Just like Helen. Too bright for her local state school, too outspoken for her conformist parents, too big for her rural city, if she had been any less strong-willed or any less passionate about science she would never have become a scientist. And such an exclusive and demanding passion it was. Whenever she returned from one of her scientific meetings, friends would ask about the Hermitage or the Louvre or the Taj Mahal or the Rockies or, as she stared through the window of the bus, Aiken's five-star stables. But in the hot-housing of ideas and argument she would never have voluntarily absented herself before the talking stopped. The tourist attractions, she would tell her friends, would be in the same place and the same form when next she visited. But science would have moved on and she was determined not to be left behind.

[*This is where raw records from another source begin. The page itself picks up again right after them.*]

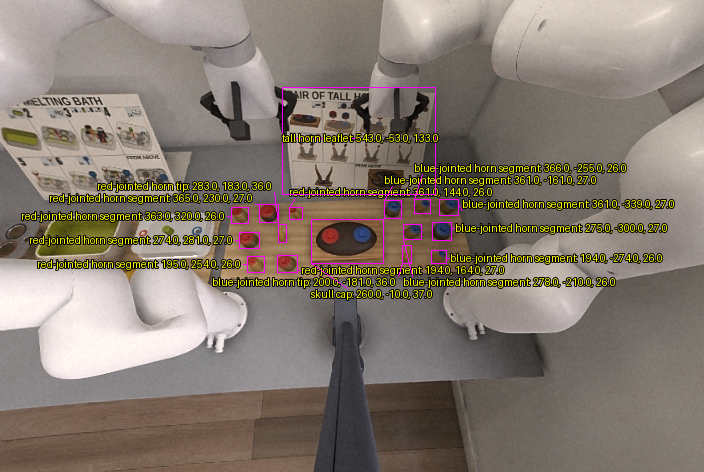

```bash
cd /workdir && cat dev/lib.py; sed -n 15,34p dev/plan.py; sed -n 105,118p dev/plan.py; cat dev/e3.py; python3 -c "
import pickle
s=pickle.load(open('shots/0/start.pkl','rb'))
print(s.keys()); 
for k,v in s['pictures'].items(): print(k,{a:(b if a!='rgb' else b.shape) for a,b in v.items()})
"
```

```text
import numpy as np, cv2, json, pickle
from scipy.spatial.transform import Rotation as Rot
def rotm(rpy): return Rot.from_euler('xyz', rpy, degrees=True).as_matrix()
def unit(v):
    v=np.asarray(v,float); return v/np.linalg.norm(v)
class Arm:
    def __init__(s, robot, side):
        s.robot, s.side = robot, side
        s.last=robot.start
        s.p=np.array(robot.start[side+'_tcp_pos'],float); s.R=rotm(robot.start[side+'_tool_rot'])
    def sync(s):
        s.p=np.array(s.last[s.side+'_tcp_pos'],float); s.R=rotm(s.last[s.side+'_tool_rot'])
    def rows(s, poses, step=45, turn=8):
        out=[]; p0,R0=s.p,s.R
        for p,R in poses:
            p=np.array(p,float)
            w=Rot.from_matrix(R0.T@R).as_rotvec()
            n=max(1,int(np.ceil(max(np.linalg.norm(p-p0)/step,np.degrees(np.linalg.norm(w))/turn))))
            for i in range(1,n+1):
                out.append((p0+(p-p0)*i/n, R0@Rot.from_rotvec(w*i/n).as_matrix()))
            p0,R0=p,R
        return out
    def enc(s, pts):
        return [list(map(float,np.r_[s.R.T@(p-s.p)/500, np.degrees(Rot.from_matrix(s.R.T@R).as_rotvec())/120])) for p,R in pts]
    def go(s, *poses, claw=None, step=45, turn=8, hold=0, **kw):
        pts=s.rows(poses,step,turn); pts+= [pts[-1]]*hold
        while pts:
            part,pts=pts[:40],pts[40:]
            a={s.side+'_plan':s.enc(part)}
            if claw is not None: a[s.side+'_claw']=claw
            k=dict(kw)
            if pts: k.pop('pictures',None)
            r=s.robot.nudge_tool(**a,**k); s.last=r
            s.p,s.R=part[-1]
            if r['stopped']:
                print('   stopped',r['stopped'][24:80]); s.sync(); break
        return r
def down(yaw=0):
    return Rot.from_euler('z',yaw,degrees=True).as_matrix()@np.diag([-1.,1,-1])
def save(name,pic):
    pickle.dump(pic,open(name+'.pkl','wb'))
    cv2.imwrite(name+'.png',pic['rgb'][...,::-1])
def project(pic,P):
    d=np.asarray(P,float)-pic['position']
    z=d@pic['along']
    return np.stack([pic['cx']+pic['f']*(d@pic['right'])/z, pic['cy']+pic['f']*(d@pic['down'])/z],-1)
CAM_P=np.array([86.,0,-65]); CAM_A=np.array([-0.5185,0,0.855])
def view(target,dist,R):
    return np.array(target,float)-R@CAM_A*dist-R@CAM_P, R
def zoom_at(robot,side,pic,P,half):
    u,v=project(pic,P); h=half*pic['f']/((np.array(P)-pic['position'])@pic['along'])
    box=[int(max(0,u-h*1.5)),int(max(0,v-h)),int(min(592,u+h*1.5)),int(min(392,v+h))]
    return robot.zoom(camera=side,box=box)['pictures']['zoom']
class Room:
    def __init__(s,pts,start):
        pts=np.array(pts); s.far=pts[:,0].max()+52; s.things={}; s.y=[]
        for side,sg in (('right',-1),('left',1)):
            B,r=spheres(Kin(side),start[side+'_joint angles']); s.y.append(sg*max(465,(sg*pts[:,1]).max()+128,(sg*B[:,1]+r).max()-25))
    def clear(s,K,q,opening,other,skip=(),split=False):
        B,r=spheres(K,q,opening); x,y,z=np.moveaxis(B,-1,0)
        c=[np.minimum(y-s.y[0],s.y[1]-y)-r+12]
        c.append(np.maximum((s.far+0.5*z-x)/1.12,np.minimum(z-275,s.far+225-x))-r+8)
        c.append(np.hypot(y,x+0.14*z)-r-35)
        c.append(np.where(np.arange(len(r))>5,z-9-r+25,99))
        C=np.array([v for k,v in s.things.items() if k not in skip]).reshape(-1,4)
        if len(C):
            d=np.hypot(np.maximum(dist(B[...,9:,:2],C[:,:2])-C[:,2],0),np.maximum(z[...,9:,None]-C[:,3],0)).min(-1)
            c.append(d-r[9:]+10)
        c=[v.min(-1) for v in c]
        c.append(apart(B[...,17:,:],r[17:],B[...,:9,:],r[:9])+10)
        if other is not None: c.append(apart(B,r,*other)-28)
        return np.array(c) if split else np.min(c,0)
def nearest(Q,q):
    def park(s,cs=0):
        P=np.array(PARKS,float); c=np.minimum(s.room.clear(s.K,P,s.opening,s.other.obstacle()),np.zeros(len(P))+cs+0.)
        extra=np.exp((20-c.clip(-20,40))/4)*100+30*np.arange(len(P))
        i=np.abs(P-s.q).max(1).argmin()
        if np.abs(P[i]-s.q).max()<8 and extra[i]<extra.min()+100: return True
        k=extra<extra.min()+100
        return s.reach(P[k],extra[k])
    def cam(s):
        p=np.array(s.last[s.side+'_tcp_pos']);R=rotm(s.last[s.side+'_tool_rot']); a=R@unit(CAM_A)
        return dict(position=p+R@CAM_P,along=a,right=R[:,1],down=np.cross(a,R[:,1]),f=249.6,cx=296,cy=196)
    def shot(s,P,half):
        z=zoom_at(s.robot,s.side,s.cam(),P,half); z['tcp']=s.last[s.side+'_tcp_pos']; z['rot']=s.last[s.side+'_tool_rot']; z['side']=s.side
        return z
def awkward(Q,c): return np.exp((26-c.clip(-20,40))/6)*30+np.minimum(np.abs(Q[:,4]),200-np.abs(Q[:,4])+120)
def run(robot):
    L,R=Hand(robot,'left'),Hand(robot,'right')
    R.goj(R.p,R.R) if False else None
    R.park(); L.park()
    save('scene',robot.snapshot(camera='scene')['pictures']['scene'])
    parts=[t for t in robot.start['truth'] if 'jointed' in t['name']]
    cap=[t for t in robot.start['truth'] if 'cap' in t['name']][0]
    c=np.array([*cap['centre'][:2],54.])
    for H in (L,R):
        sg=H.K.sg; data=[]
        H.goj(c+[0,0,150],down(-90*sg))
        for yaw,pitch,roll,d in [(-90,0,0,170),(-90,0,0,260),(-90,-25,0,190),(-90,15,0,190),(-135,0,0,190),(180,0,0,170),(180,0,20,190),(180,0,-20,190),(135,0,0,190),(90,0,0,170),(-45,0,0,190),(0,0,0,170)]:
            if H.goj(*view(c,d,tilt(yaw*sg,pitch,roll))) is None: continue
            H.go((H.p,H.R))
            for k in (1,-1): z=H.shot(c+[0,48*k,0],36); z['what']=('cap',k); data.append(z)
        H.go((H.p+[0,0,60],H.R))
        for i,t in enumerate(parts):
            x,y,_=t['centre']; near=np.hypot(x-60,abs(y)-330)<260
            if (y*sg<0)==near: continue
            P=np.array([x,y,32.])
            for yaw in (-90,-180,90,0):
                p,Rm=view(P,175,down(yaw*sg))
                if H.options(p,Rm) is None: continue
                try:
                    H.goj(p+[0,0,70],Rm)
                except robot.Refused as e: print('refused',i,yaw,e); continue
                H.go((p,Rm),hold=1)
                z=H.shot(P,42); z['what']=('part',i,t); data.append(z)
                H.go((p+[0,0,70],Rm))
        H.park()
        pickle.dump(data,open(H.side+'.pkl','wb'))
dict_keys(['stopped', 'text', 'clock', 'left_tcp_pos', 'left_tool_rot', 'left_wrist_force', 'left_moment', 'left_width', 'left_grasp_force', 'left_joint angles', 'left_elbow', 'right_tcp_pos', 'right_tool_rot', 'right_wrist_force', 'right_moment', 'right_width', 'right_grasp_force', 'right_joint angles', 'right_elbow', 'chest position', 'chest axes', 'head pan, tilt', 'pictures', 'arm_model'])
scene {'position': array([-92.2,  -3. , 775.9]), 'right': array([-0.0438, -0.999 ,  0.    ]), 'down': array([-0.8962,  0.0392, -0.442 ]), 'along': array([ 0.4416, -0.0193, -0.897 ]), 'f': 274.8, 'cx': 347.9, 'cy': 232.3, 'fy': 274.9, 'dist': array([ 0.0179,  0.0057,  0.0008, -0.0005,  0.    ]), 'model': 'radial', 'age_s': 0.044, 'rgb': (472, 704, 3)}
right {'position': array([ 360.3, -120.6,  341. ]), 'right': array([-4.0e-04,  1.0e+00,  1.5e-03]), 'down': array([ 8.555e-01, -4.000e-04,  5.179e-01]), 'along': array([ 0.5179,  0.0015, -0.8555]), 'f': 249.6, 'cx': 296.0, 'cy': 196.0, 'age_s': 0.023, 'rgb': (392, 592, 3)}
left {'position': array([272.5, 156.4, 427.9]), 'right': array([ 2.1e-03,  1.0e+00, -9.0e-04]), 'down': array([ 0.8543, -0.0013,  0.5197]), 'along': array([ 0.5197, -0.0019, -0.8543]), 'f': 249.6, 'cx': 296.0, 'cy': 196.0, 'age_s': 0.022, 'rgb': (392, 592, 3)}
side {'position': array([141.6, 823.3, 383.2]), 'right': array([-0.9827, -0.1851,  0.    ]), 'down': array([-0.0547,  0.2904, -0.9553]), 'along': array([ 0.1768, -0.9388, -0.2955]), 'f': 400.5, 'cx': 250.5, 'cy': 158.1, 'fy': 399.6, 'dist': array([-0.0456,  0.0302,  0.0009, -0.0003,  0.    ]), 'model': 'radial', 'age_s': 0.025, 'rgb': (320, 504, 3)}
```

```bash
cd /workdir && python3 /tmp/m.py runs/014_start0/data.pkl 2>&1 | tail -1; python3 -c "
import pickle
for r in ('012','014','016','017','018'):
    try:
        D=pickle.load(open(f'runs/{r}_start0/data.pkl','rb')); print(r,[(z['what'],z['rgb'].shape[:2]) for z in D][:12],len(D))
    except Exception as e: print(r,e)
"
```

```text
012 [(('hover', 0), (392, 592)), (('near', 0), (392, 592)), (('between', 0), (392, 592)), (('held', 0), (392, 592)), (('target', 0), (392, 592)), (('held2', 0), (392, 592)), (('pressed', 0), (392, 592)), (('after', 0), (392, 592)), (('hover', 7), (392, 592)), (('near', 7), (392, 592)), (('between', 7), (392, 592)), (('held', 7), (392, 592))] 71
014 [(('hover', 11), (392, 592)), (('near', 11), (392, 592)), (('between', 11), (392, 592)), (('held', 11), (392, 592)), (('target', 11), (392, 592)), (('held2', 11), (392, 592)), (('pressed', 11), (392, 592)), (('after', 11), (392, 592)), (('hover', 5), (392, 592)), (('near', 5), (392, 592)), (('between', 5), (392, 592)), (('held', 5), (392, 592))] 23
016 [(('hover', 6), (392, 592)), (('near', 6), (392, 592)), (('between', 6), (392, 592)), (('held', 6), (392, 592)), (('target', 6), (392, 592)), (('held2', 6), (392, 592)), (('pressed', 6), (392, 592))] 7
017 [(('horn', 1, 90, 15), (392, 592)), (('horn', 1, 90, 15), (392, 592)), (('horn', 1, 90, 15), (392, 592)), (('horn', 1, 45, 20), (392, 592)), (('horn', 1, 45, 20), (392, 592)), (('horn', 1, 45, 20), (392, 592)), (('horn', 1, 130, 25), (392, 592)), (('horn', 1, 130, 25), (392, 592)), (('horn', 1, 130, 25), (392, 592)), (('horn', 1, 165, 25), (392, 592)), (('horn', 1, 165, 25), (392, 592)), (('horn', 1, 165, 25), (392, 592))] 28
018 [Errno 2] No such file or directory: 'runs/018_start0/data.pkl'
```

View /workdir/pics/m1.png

How could she give this up? And, more to the point, why should she? She was not living in Nazi Germany or Stalinist Russia, this was not the repressive 1930s or 1950s; the world had moved on. But had it? Had the world really changed? She stewed in the terrible question. She was not naïve, she knew of science's alliances with dictators and murderous regimes, but for most of her life she had been convinced the exceptions proved the rule: that science was essentially good and scientific progress desirable. But with science now moving so fast, and scientists
comprising only a tiny element in enterprises far too large and complex for any one person to grasp, it seemed the exceptions had become the rule. She could no longer pretend that the purposes for which she was working shared much in common with the objectives of those who paid for her work or decided its applications. Well might she love her work, but at what cost?
Lise Meitner, whose research in nuclear fission had led directly to the bombs dropped on Hiroshima and Nagasaki, never worked on any weapons project. Like Einstein she was outspoken in her belief that the vast energy released in fission should be channelled into peaceful purposes. What makes one scientist speak out and others not? And for those who do not, what is this passion for science that it could so effectively mute ethical standards and beliefs? How can it happen that you find yourself behaving in ways that in a different context you would judge as indefensible?